La narrazione dominante ci dice, allora, che per permettere alle nostre società di evolvere in maniera più o meno “ordinata”, e trasformare in opportunità positive le relazione caotiche ed instabili, è opportuno lasciare alla libertà stessa degli attori del sistema, degli individui e dei gruppi organizzati, in competizione tra loro, la responsabilità della regolazione. La soluzione sarebbe l’autoregolazione. Autoregolazione delle imprese, fondata sull’adozione di codici volontari (di condotta generale, ambientali, sociali…) il rispetto dei quali resterebbe sotto il controllo delle imprese stesse. Autoregolazione tra consumatori e produttori, tra lavoratori individuali e datori di lavoro. Autoregolazione anche per quanto riguarda la pensione (per capitalizzazione…) da “regolare” sui mercati finanziari (assicurazione individuale, fondi di pensione…). Autoregolazione nell’azione degli Stati, i quali, pur conservando intatto il principio di sovranità “nazionale”, abbandonerebbero la pratica della approvazione di trattati, convenzioni e programmi d’azione internazionali vincolanti per l’insieme degli Stati, per adottare quella più flessibile e meno coercitiva, degli accordi bi e multilaterali su progetti specifici, interessanti una zona geografica o un settore particolare.
Addio dunque all’idea di un diritto mondiale, di regole e di istituzioni giuridiche mondiali, di istituzioni politiche di regolazione mondiale, cioè di quello che gli specialisti chiamano l’hard law (la legge scritta, “forte”, universale…). Largo invece alla soft law, alla regolazione leggera, ad hoc, “locale”, reversibile, all’iniziativa individuale e alle regole spontanee.
Il 3° Vertice Mondiale della Terra su Sviluppo e Ambiente tenutosi a Johannesburg nel settembre 2002, ha rappresentato un esempio illuminante della priorità data dal sistema attuale alla soft law, al contrario, invece, del 1° Vertice Mondiale della Terra, svoltosi dieci anni prima a Rio de Janeiro – malgrado l’opposizione del presidente degli Stati Uniti, George Bush padre. Il Vertice di Rio si concluse con l’adozione di due convenzioni mondiali (sulla biodiversità e sulla deforestazione), e un programma di azione vincolante – l’Agenda 21 – per tutti gli Stati presenti al Vertice. Anche il 2° Vertice della Terra del 1997 a Kyoto – nonostante le ancor più forti opposizioni e reticenze dei potenti del mondo -, portò alla firma del Trattato sul cambiamento climatico mondiale – rinnegato nel 2000 – da George Bush figlio dopo la sua elezione alla presidenza degli Stati Uniti al posto di Bill Clinton.

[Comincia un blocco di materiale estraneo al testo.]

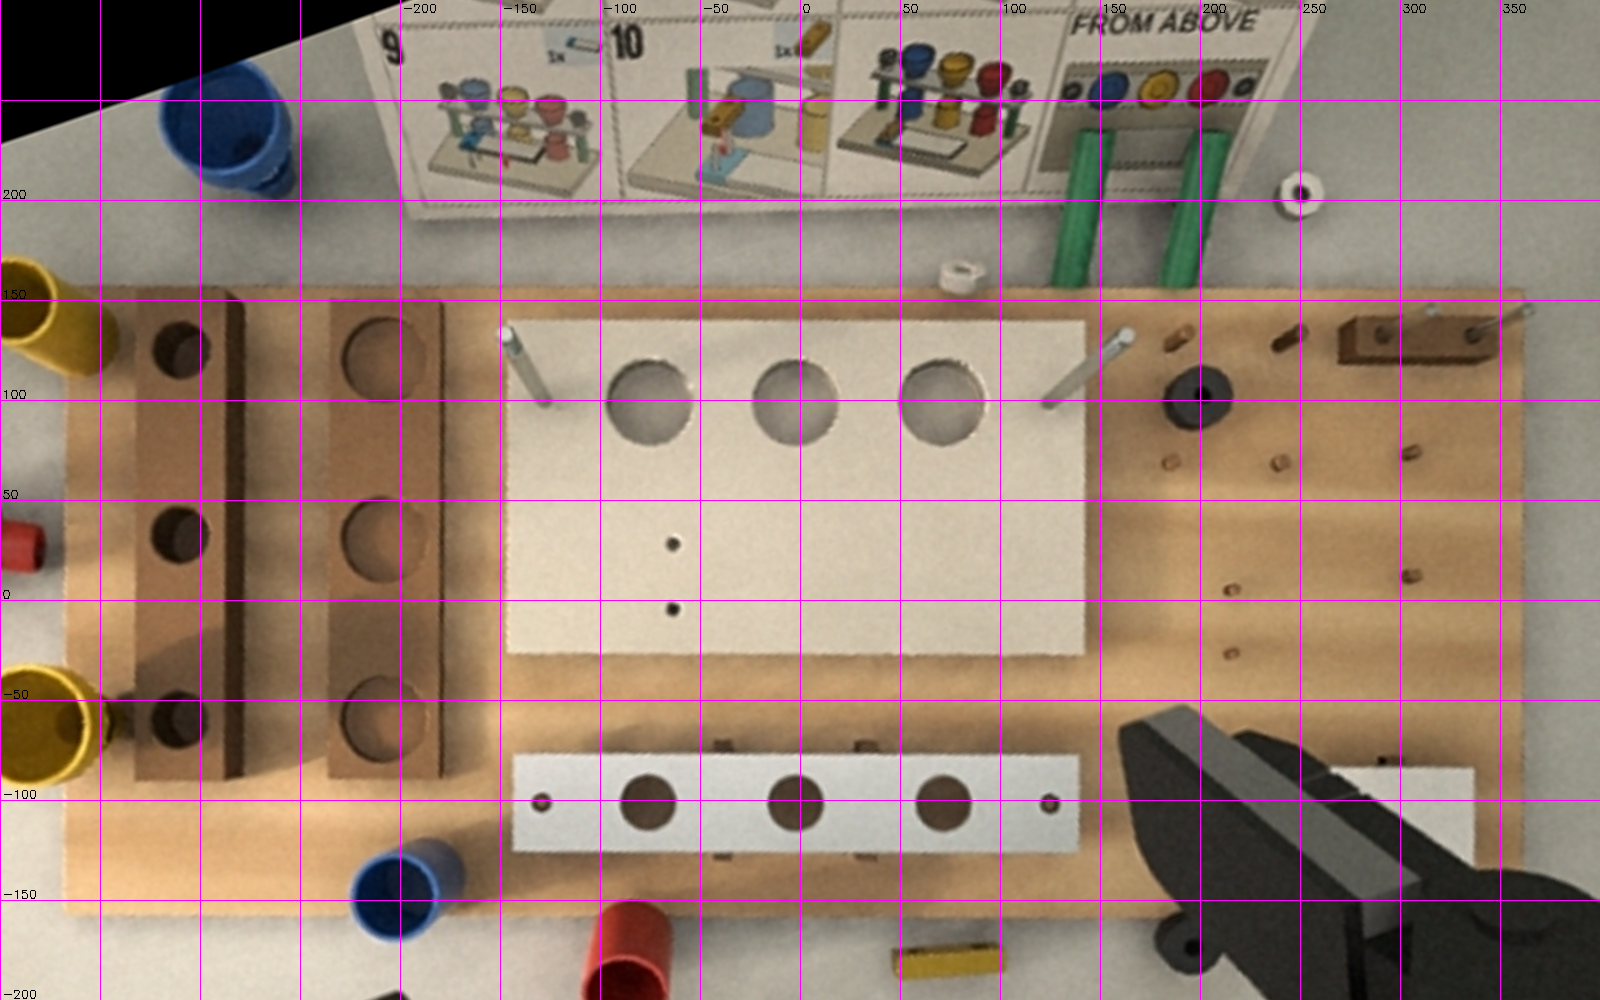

Il 3° Vertice di Johannesburg non ha discusso né approvato alcun trattato o convenzione mondiale. Solo un retorico “documento politico” finale che brilla per la miseria dei contenuti e la mancanza di coraggio politico. In più, la maggior parte dei 152 impegni assunti altro non sono che ripetizioni di impegni precedenti non realizzati, come l’obiettivo di stanziare lo 0,7% del PNL di ogni paese ricco all’aiuto ufficiale internazionale allo sviluppo dei paesi poveri. Il Vertice fu ridotto ad una specie di “fiera degli accordi”, dove ciascuno venne con i suoi progetti da vendere e ripartì con gli accordi che riuscì a “combinare” con gli altri “venditori” e finanziatori interessati.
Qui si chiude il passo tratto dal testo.